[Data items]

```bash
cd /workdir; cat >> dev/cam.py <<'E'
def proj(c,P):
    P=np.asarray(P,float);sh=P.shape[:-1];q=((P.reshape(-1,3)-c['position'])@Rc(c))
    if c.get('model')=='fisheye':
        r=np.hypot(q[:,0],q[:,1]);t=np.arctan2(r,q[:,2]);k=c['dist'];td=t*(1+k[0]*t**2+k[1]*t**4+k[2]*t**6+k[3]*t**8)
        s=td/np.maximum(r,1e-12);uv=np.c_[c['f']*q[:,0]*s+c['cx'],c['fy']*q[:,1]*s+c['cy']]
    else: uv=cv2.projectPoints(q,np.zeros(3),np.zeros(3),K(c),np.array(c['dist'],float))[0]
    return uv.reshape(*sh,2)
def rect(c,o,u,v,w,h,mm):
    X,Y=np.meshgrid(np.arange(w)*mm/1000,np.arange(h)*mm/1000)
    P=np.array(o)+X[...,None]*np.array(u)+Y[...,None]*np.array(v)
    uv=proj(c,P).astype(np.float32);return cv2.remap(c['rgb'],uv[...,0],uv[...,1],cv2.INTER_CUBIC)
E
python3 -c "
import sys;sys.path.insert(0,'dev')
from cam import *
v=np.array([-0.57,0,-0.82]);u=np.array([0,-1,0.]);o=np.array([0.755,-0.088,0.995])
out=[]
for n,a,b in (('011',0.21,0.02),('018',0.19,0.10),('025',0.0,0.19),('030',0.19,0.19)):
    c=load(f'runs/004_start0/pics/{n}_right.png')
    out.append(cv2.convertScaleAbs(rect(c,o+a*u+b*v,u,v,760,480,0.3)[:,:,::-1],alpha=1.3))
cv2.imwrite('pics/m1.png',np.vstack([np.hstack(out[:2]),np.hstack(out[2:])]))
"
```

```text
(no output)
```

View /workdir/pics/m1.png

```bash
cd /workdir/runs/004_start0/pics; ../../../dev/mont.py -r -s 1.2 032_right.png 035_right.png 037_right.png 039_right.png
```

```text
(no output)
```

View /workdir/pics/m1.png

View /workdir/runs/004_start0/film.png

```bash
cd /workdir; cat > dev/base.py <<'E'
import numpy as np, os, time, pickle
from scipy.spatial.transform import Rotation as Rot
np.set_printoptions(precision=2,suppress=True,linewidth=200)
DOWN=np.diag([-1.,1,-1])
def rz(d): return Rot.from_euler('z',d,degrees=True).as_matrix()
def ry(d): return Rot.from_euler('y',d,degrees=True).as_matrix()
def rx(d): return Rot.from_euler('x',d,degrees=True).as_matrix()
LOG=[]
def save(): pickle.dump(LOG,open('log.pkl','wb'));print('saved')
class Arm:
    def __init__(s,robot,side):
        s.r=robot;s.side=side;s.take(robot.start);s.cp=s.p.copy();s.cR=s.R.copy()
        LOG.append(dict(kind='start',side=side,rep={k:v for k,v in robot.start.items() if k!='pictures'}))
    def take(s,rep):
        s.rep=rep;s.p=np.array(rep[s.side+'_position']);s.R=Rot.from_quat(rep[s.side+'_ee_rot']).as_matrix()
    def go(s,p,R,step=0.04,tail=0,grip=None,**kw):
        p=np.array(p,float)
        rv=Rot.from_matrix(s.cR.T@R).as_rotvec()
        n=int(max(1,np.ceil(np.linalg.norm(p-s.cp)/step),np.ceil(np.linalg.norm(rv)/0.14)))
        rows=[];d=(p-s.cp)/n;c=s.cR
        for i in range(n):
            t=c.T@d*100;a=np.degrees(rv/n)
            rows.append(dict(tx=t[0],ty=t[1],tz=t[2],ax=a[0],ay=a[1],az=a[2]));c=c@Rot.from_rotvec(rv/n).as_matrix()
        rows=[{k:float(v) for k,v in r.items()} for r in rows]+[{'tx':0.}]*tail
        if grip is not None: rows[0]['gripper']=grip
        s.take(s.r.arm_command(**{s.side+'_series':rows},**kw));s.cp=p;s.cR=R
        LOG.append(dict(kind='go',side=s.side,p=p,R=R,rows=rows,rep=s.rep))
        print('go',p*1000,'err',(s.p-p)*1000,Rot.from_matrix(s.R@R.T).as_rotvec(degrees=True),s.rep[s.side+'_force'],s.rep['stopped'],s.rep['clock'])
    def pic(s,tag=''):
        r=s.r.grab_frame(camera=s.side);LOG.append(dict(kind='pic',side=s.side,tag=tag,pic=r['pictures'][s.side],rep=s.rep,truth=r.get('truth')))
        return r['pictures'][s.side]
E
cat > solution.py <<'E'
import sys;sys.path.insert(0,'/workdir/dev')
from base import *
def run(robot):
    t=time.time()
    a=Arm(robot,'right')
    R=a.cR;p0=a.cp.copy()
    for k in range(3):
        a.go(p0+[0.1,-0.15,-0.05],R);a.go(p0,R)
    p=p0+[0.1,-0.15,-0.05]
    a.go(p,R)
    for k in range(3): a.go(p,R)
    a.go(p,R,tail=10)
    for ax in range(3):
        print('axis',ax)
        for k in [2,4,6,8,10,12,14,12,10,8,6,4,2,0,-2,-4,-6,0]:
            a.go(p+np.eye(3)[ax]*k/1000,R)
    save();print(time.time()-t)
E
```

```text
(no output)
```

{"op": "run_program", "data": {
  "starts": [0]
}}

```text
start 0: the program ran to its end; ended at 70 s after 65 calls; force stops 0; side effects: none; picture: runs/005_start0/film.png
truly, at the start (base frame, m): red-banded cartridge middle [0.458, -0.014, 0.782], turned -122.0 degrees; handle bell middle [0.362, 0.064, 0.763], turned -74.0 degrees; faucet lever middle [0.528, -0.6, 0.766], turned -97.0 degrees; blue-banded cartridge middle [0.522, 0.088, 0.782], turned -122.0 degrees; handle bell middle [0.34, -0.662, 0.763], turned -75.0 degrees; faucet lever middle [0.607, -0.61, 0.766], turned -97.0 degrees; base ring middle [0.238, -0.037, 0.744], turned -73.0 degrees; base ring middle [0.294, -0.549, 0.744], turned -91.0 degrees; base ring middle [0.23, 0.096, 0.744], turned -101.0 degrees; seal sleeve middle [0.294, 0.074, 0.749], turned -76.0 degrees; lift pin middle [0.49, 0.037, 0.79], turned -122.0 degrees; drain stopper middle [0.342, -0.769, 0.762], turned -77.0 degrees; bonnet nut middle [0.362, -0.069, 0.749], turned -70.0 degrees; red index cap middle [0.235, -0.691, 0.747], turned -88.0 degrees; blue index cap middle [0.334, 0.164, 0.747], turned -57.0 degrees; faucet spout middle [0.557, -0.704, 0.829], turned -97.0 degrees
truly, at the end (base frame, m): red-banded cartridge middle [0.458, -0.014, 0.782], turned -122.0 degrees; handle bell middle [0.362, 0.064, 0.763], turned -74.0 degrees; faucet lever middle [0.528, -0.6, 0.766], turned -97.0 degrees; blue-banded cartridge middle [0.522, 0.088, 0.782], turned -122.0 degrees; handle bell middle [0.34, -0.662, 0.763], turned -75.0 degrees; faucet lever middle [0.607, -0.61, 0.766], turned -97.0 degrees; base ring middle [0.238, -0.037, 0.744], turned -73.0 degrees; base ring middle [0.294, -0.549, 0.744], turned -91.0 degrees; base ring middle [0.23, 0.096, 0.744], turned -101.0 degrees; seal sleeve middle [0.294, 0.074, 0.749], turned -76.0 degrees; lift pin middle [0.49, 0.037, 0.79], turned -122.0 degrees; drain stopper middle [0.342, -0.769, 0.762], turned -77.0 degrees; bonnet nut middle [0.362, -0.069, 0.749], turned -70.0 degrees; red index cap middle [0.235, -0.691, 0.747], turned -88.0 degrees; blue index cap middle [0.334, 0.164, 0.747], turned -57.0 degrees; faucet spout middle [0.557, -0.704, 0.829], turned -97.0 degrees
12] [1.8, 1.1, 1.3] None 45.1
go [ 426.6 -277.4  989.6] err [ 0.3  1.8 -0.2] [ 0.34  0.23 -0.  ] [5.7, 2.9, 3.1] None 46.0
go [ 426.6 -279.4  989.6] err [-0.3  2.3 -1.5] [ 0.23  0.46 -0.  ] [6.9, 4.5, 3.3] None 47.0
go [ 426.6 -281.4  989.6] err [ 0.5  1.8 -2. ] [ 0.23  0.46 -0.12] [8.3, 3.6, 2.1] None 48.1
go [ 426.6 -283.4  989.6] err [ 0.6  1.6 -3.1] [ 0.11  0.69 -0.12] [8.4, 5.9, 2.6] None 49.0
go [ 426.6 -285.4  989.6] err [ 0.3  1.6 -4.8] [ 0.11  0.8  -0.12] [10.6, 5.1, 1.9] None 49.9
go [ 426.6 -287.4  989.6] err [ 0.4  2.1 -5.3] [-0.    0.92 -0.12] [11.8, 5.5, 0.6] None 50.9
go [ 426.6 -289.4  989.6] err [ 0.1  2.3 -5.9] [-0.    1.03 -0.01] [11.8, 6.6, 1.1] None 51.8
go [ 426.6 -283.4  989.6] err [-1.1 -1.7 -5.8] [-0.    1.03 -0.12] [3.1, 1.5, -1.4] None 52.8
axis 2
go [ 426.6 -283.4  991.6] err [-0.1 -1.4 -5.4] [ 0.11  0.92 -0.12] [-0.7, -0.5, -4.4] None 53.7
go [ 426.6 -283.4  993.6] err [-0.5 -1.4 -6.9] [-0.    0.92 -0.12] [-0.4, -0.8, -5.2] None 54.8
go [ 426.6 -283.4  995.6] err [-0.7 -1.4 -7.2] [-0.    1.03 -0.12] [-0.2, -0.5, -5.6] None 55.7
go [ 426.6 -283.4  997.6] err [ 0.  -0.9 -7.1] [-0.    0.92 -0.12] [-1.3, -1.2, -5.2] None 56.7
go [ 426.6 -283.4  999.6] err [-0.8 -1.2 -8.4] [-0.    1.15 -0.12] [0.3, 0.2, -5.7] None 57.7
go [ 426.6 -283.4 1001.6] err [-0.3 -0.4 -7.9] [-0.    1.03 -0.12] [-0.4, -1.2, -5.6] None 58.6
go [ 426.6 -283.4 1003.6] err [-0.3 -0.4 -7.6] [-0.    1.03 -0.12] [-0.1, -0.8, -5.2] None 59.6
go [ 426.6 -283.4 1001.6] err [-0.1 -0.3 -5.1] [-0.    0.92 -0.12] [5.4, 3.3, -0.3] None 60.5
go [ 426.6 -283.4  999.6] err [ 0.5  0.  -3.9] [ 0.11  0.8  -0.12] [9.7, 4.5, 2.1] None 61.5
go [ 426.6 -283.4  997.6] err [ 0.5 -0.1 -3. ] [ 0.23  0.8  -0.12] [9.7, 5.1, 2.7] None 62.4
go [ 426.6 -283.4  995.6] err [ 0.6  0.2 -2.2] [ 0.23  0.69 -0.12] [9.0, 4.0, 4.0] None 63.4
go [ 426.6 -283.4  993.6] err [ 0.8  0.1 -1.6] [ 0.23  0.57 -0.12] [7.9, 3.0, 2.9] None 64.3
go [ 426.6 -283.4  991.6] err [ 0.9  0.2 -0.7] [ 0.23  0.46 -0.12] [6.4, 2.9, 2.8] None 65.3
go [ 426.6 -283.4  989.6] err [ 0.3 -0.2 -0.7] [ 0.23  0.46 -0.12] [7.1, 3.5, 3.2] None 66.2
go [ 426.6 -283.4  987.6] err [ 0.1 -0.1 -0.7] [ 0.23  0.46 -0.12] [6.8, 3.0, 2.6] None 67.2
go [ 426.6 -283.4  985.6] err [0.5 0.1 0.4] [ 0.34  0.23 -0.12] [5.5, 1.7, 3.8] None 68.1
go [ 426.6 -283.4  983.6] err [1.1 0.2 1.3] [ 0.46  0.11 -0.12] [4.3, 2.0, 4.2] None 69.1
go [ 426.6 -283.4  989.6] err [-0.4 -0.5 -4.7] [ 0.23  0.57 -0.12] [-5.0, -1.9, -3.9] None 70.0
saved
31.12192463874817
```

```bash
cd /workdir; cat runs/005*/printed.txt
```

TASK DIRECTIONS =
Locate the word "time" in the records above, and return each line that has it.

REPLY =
import numpy as np, os, time, pickle
    t=time.time()
    save();print(time.time()-t)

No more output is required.